3.The GFP and BFP signal overlap , will it affect the isolation of Barcoded cells of interest?

I am looking forward to your reply!

Best regards Ting Li

daylinmorgan commented 1 year ago

1.In your paper“Multifunctional barcoding with ClonMapper enables high-resolution study of clonal dynamics...

You can use Endura Electrocompetent Cells.

2.In the “3.8 Recall and Isolation of Barcoded Lineages” part of protocol.It said“Set sort gate on GFP and BFP double positive gate indicative of a recalled ...

The plasmid information is correct the proteins are tagBFP and sfGFP. I don't have specific parameters to provide as we have used several different sorters. Perhaps you could speak with someone at your institution (or cytometry core) regarding sorting a double positive population.

3.The GFP and BFP signal overlap , will it affect the isolation of Barcoded cells of interest?

There should be minimal overlap between the signals. If you are concerned you can use compensation controls to correct for it.

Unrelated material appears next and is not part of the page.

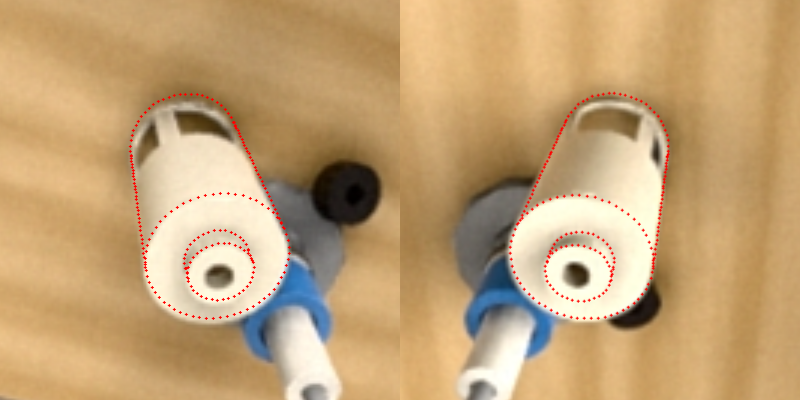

litingrubmgo commented 1 year ago

Sorry to bother you again! I want to know how many reads you suggest to be collected as a minimum to determine the complexity of the library(sgRNA Barcode library sequencing). Thank you again for your help!

daylinmorgan commented 1 year ago

You can reference panels C and D in Extended Data Figure 1 here.

Typically we sequence at a depth exceeding 100 million reads to assess overall plasmid diversity. You can first perform a shallow sequencing if you prefer before sequencing more deeply to estimate what would be necessary to approach sequencing saturation.